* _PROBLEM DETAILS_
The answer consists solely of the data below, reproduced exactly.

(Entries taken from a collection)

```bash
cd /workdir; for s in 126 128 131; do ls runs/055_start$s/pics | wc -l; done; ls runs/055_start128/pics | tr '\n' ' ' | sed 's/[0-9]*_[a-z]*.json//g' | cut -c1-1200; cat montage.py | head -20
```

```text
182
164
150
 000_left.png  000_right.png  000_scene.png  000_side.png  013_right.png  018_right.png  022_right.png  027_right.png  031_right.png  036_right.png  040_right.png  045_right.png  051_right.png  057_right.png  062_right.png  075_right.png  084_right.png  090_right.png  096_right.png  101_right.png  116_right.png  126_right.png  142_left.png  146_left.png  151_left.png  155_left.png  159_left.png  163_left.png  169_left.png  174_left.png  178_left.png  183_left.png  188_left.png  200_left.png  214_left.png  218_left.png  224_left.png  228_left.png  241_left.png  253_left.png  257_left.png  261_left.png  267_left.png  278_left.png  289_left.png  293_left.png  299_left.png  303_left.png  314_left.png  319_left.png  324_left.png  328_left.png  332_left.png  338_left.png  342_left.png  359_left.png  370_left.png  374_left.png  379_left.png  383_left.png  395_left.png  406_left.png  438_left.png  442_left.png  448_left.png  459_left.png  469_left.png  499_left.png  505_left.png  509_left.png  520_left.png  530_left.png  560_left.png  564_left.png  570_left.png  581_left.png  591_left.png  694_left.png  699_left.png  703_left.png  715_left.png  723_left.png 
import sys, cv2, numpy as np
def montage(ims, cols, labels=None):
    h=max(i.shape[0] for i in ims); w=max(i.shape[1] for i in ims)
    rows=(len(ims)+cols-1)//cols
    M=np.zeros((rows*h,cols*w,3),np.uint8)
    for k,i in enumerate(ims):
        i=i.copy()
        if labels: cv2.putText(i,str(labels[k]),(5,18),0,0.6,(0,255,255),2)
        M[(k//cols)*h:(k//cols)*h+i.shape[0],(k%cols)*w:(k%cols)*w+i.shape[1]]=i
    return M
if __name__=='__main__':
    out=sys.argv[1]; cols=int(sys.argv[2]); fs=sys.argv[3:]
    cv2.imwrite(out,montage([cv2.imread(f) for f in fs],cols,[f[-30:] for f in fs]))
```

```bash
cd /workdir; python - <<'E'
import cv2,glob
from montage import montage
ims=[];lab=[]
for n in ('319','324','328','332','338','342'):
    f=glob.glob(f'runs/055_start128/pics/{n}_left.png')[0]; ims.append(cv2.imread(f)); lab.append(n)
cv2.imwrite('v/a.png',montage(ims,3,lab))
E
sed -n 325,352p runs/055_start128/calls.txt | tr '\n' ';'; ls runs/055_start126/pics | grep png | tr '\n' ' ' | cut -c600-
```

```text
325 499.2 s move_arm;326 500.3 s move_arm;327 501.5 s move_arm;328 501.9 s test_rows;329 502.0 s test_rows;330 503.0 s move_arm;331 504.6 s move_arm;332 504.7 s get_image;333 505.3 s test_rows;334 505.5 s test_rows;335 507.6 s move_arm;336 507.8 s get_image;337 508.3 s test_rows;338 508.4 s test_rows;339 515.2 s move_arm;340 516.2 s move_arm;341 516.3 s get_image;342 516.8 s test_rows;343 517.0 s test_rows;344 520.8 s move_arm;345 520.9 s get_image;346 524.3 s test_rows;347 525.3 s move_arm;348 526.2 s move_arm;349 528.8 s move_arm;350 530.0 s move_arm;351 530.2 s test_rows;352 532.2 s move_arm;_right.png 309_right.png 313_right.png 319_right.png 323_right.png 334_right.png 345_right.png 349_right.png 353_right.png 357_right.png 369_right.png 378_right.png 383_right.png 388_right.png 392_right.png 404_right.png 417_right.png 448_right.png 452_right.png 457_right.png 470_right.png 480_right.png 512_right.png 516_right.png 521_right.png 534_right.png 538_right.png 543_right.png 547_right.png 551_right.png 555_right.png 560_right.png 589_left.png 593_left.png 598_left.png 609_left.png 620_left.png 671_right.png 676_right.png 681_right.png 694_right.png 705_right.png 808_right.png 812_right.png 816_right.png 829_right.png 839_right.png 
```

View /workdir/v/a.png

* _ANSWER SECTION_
```bash
cd /workdir; for s in 126 128 131; do ls runs/055_start$s/pics | wc -l; done; ls runs/055_start128/pics | tr '\n' ' ' | sed 's/[0-9]*_[a-z]*.json//g' | cut -c1-1200; cat montage.py | head -20
```

```text
182
164
150
 000_left.png  000_right.png  000_scene.png  000_side.png  013_right.png  018_right.png  022_right.png  027_right.png  031_right.png  036_right.png  040_right.png  045_right.png  051_right.png  057_right.png  062_right.png  075_right.png  084_right.png  090_right.png  096_right.png  101_right.png  116_right.png  126_right.png  142_left.png  146_left.png  151_left.png  155_left.png  159_left.png  163_left.png  169_left.png  174_left.png  178_left.png  183_left.png  188_left.png  200_left.png  214_left.png  218_left.png  224_left.png  228_left.png  241_left.png  253_left.png  257_left.png  261_left.png  267_left.png  278_left.png  289_left.png  293_left.png  299_left.png  303_left.png  314_left.png  319_left.png  324_left.png  328_left.png  332_left.png  338_left.png  342_left.png  359_left.png  370_left.png  374_left.png  379_left.png  383_left.png  395_left.png  406_left.png  438_left.png  442_left.png  448_left.png  459_left.png  469_left.png  499_left.png  505_left.png  509_left.png  520_left.png  530_left.png  560_left.png  564_left.png  570_left.png  581_left.png  591_left.png  694_left.png  699_left.png  703_left.png  715_left.png  723_left.png 
import sys, cv2, numpy as np
def montage(ims, cols, labels=None):
    h=max(i.shape[0] for i in ims); w=max(i.shape[1] for i in ims)
    rows=(len(ims)+cols-1)//cols
    M=np.zeros((rows*h,cols*w,3),np.uint8)
    for k,i in enumerate(ims):
        i=i.copy()
        if labels: cv2.putText(i,str(labels[k]),(5,18),0,0.6,(0,255,255),2)
        M[(k//cols)*h:(k//cols)*h+i.shape[0],(k%cols)*w:(k%cols)*w+i.shape[1]]=i
    return M
if __name__=='__main__':
    out=sys.argv[1]; cols=int(sys.argv[2]); fs=sys.argv[3:]
    cv2.imwrite(out,montage([cv2.imread(f) for f in fs],cols,[f[-30:] for f in fs]))
```

```bash
cd /workdir; python - <<'E'
import cv2,glob
from montage import montage
ims=[];lab=[]
for n in ('319','324','328','332','338','342'):
    f=glob.glob(f'runs/055_start128/pics/{n}_left.png')[0]; ims.append(cv2.imread(f)); lab.append(n)
cv2.imwrite('v/a.png',montage(ims,3,lab))
E
sed -n 325,352p runs/055_start128/calls.txt | tr '\n' ';'; ls runs/055_start126/pics | grep png | tr '\n' ' ' | cut -c600-
```

```text
325 499.2 s move_arm;326 500.3 s move_arm;327 501.5 s move_arm;328 501.9 s test_rows;329 502.0 s test_rows;330 503.0 s move_arm;331 504.6 s move_arm;332 504.7 s get_image;333 505.3 s test_rows;334 505.5 s test_rows;335 507.6 s move_arm;336 507.8 s get_image;337 508.3 s test_rows;338 508.4 s test_rows;339 515.2 s move_arm;340 516.2 s move_arm;341 516.3 s get_image;342 516.8 s test_rows;343 517.0 s test_rows;344 520.8 s move_arm;345 520.9 s get_image;346 524.3 s test_rows;347 525.3 s move_arm;348 526.2 s move_arm;349 528.8 s move_arm;350 530.0 s move_arm;351 530.2 s test_rows;352 532.2 s move_arm;_right.png 309_right.png 313_right.png 319_right.png 323_right.png 334_right.png 345_right.png 349_right.png 353_right.png 357_right.png 369_right.png 378_right.png 383_right.png 388_right.png 392_right.png 404_right.png 417_right.png 448_right.png 452_right.png 457_right.png 470_right.png 480_right.png 512_right.png 516_right.png 521_right.png 534_right.png 538_right.png 543_right.png 547_right.png 551_right.png 555_right.png 560_right.png 589_left.png 593_left.png 598_left.png 609_left.png 620_left.png 671_right.png 676_right.png 681_right.png 694_right.png 705_right.png 808_right.png 812_right.png 816_right.png 829_right.png 839_right.png 
```

View /workdir/v/a.png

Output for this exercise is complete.